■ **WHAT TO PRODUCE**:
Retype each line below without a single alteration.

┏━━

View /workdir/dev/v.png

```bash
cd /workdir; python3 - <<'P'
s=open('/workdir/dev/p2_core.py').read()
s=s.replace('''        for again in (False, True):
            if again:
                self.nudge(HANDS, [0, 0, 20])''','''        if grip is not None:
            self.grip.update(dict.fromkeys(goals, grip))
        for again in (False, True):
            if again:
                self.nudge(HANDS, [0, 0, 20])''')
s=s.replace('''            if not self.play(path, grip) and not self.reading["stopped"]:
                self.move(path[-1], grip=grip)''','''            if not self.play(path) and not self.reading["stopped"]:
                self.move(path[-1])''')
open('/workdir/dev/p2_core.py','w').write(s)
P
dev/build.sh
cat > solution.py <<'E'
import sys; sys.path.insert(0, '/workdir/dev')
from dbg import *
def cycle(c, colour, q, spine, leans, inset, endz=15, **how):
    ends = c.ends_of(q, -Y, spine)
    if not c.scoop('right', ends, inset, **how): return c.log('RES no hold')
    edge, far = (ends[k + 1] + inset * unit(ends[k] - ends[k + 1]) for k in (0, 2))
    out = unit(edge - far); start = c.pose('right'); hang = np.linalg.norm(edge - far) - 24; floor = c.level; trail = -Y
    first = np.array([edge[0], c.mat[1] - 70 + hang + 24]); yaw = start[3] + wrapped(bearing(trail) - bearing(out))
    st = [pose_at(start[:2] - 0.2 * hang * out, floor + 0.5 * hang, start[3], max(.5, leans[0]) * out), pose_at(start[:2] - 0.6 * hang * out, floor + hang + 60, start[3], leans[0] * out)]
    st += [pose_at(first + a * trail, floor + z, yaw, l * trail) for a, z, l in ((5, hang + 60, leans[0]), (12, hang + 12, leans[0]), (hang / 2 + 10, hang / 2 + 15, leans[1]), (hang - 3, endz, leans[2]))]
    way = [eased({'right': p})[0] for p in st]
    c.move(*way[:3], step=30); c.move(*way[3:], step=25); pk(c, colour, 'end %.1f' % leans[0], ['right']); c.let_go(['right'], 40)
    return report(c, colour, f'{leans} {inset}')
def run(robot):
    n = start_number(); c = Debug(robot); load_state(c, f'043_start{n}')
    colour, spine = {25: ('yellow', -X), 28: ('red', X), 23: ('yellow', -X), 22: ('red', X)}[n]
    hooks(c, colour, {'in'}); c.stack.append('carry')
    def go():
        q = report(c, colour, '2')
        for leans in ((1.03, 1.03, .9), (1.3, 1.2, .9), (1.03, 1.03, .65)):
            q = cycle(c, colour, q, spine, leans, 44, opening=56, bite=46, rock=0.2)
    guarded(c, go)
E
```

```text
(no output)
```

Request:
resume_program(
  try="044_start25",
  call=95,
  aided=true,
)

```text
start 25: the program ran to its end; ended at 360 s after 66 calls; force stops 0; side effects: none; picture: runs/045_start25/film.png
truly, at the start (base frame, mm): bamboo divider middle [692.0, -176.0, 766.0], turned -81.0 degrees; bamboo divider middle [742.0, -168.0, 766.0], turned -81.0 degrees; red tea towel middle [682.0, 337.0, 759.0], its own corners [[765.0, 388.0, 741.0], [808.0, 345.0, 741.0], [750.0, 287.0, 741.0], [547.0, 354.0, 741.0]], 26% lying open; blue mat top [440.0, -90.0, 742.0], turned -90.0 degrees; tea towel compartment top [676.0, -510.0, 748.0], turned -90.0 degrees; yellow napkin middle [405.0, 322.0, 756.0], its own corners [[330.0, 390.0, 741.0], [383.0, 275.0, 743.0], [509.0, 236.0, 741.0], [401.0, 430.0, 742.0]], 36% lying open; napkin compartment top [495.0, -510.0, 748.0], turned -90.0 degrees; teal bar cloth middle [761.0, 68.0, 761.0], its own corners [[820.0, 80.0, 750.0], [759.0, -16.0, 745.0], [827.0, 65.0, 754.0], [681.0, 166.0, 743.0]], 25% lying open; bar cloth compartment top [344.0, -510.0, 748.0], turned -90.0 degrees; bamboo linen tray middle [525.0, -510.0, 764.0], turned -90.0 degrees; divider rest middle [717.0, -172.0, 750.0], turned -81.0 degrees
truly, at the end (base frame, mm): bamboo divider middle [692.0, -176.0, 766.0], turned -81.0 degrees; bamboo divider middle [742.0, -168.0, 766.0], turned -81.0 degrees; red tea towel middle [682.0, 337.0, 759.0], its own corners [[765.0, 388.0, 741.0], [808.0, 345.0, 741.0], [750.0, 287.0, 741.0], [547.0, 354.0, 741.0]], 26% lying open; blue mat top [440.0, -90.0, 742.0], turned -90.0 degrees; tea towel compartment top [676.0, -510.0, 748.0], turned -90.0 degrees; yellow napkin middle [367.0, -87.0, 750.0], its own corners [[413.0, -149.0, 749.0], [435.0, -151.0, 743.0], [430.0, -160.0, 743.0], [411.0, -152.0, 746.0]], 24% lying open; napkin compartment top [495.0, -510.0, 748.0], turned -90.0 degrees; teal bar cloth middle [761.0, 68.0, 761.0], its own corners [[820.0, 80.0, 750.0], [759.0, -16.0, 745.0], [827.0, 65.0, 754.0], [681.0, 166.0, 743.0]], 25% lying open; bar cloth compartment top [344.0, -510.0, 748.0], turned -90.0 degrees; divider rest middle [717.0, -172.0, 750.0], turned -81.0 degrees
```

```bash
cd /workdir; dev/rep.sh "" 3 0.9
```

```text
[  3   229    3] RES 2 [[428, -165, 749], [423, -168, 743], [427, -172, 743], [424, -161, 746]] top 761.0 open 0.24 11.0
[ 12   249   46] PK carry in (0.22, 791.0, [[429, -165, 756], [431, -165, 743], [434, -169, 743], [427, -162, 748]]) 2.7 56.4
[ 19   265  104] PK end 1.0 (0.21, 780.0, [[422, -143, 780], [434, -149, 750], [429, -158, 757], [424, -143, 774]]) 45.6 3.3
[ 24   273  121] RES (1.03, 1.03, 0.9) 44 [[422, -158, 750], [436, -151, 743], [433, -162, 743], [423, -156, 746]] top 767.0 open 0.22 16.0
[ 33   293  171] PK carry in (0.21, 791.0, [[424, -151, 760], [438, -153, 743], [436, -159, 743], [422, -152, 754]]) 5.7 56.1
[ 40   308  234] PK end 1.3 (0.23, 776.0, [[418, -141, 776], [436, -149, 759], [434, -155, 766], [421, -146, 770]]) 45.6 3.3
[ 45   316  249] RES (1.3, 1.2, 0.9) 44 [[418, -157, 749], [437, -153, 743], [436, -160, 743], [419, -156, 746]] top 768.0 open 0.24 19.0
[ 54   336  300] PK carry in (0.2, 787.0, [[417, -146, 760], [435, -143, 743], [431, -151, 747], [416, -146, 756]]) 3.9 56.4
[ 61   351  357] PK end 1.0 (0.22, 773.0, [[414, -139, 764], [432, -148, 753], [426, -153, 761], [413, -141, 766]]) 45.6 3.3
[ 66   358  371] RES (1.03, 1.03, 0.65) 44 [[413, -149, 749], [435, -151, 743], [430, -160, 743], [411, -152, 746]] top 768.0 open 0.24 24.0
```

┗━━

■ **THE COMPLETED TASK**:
View /workdir/dev/v.png

```bash
cd /workdir; python3 - <<'P'
s=open('/workdir/dev/p2_core.py').read()
s=s.replace('''        for again in (False, True):
            if again:
                self.nudge(HANDS, [0, 0, 20])''','''        if grip is not None:
            self.grip.update(dict.fromkeys(goals, grip))
        for again in (False, True):
            if again:
                self.nudge(HANDS, [0, 0, 20])''')
s=s.replace('''            if not self.play(path, grip) and not self.reading["stopped"]:
                self.move(path[-1], grip=grip)''','''            if not self.play(path) and not self.reading["stopped"]:
                self.move(path[-1])''')
open('/workdir/dev/p2_core.py','w').write(s)
P
dev/build.sh
cat > solution.py <<'E'
import sys; sys.path.insert(0, '/workdir/dev')
from dbg import *
def cycle(c, colour, q, spine, leans, inset, endz=15, **how):
    ends = c.ends_of(q, -Y, spine)
    if not c.scoop('right', ends, inset, **how): return c.log('RES no hold')
    edge, far = (ends[k + 1] + inset * unit(ends[k] - ends[k + 1]) for k in (0, 2))
    out = unit(edge - far); start = c.pose('right'); hang = np.linalg.norm(edge - far) - 24; floor = c.level; trail = -Y
    first = np.array([edge[0], c.mat[1] - 70 + hang + 24]); yaw = start[3] + wrapped(bearing(trail) - bearing(out))
    st = [pose_at(start[:2] - 0.2 * hang * out, floor + 0.5 * hang, start[3], max(.5, leans[0]) * out), pose_at(start[:2] - 0.6 * hang * out, floor + hang + 60, start[3], leans[0] * out)]
    st += [pose_at(first + a * trail, floor + z, yaw, l * trail) for a, z, l in ((5, hang + 60, leans[0]), (12, hang + 12, leans[0]), (hang / 2 + 10, hang / 2 + 15, leans[1]), (hang - 3, endz, leans[2]))]
    way = [eased({'right': p})[0] for p in st]
    c.move(*way[:3], step=30); c.move(*way[3:], step=25); pk(c, colour, 'end %.1f' % leans[0], ['right']); c.let_go(['right'], 40)
    return report(c, colour, f'{leans} {inset}')
def run(robot):
    n = start_number(); c = Debug(robot); load_state(c, f'043_start{n}')
    colour, spine = {25: ('yellow', -X), 28: ('red', X), 23: ('yellow', -X), 22: ('red', X)}[n]
    hooks(c, colour, {'in'}); c.stack.append('carry')
    def go():
        q = report(c, colour, '2')
        for leans in ((1.03, 1.03, .9), (1.3, 1.2, .9), (1.03, 1.03, .65)):
            q = cycle(c, colour, q, spine, leans, 44, opening=56, bite=46, rock=0.2)
    guarded(c, go)
E
```

```text
(no output)
```

Request:
resume_program(
  try="044_start25",
  call=95,
  aided=true,
)

```text
start 25: the program ran to its end; ended at 360 s after 66 calls; force stops 0; side effects: none; picture: runs/045_start25/film.png
truly, at the start (base frame, mm): bamboo divider middle [692.0, -176.0, 766.0], turned -81.0 degrees; bamboo divider middle [742.0, -168.0, 766.0], turned -81.0 degrees; red tea towel middle [682.0, 337.0, 759.0], its own corners [[765.0, 388.0, 741.0], [808.0, 345.0, 741.0], [750.0, 287.0, 741.0], [547.0, 354.0, 741.0]], 26% lying open; blue mat top [440.0, -90.0, 742.0], turned -90.0 degrees; tea towel compartment top [676.0, -510.0, 748.0], turned -90.0 degrees; yellow napkin middle [405.0, 322.0, 756.0], its own corners [[330.0, 390.0, 741.0], [383.0, 275.0, 743.0], [509.0, 236.0, 741.0], [401.0, 430.0, 742.0]], 36% lying open; napkin compartment top [495.0, -510.0, 748.0], turned -90.0 degrees; teal bar cloth middle [761.0, 68.0, 761.0], its own corners [[820.0, 80.0, 750.0], [759.0, -16.0, 745.0], [827.0, 65.0, 754.0], [681.0, 166.0, 743.0]], 25% lying open; bar cloth compartment top [344.0, -510.0, 748.0], turned -90.0 degrees; bamboo linen tray middle [525.0, -510.0, 764.0], turned -90.0 degrees; divider rest middle [717.0, -172.0, 750.0], turned -81.0 degrees
truly, at the end (base frame, mm): bamboo divider middle [692.0, -176.0, 766.0], turned -81.0 degrees; bamboo divider middle [742.0, -168.0, 766.0], turned -81.0 degrees; red tea towel middle [682.0, 337.0, 759.0], its own corners [[765.0, 388.0, 741.0], [808.0, 345.0, 741.0], [750.0, 287.0, 741.0], [547.0, 354.0, 741.0]], 26% lying open; blue mat top [440.0, -90.0, 742.0], turned -90.0 degrees; tea towel compartment top [676.0, -510.0, 748.0], turned -90.0 degrees; yellow napkin middle [367.0, -87.0, 750.0], its own corners [[413.0, -149.0, 749.0], [435.0, -151.0, 743.0], [430.0, -160.0, 743.0], [411.0, -152.0, 746.0]], 24% lying open; napkin compartment top [495.0, -510.0, 748.0], turned -90.0 degrees; teal bar cloth middle [761.0, 68.0, 761.0], its own corners [[820.0, 80.0, 750.0], [759.0, -16.0, 745.0], [827.0, 65.0, 754.0], [681.0, 166.0, 743.0]], 25% lying open; bar cloth compartment top [344.0, -510.0, 748.0], turned -90.0 degrees; divider rest middle [717.0, -172.0, 750.0], turned -81.0 degrees
```

```bash
cd /workdir; dev/rep.sh "" 3 0.9
```

```text
[  3   229    3] RES 2 [[428, -165, 749], [423, -168, 743], [427, -172, 743], [424, -161, 746]] top 761.0 open 0.24 11.0
[ 12   249   46] PK carry in (0.22, 791.0, [[429, -165, 756], [431, -165, 743], [434, -169, 743], [427, -162, 748]]) 2.7 56.4
[ 19   265  104] PK end 1.0 (0.21, 780.0, [[422, -143, 780], [434, -149, 750], [429, -158, 757], [424, -143, 774]]) 45.6 3.3
[ 24   273  121] RES (1.03, 1.03, 0.9) 44 [[422, -158, 750], [436, -151, 743], [433, -162, 743], [423, -156, 746]] top 767.0 open 0.22 16.0
[ 33   293  171] PK carry in (0.21, 791.0, [[424, -151, 760], [438, -153, 743], [436, -159, 743], [422, -152, 754]]) 5.7 56.1
[ 40   308  234] PK end 1.3 (0.23, 776.0, [[418, -141, 776], [436, -149, 759], [434, -155, 766], [421, -146, 770]]) 45.6 3.3
[ 45   316  249] RES (1.3, 1.2, 0.9) 44 [[418, -157, 749], [437, -153, 743], [436, -160, 743], [419, -156, 746]] top 768.0 open 0.24 19.0
[ 54   336  300] PK carry in (0.2, 787.0, [[417, -146, 760], [435, -143, 743], [431, -151, 747], [416, -146, 756]]) 3.9 56.4
[ 61   351  357] PK end 1.0 (0.22, 773.0, [[414, -139, 764], [432, -148, 753], [426, -153, 761], [413, -141, 766]]) 45.6 3.3
[ 66   358  371] RES (1.03, 1.03, 0.65) 44 [[413, -149, 749], [435, -151, 743], [430, -160, 743], [411, -152, 746]] top 768.0 open 0.24 24.0
```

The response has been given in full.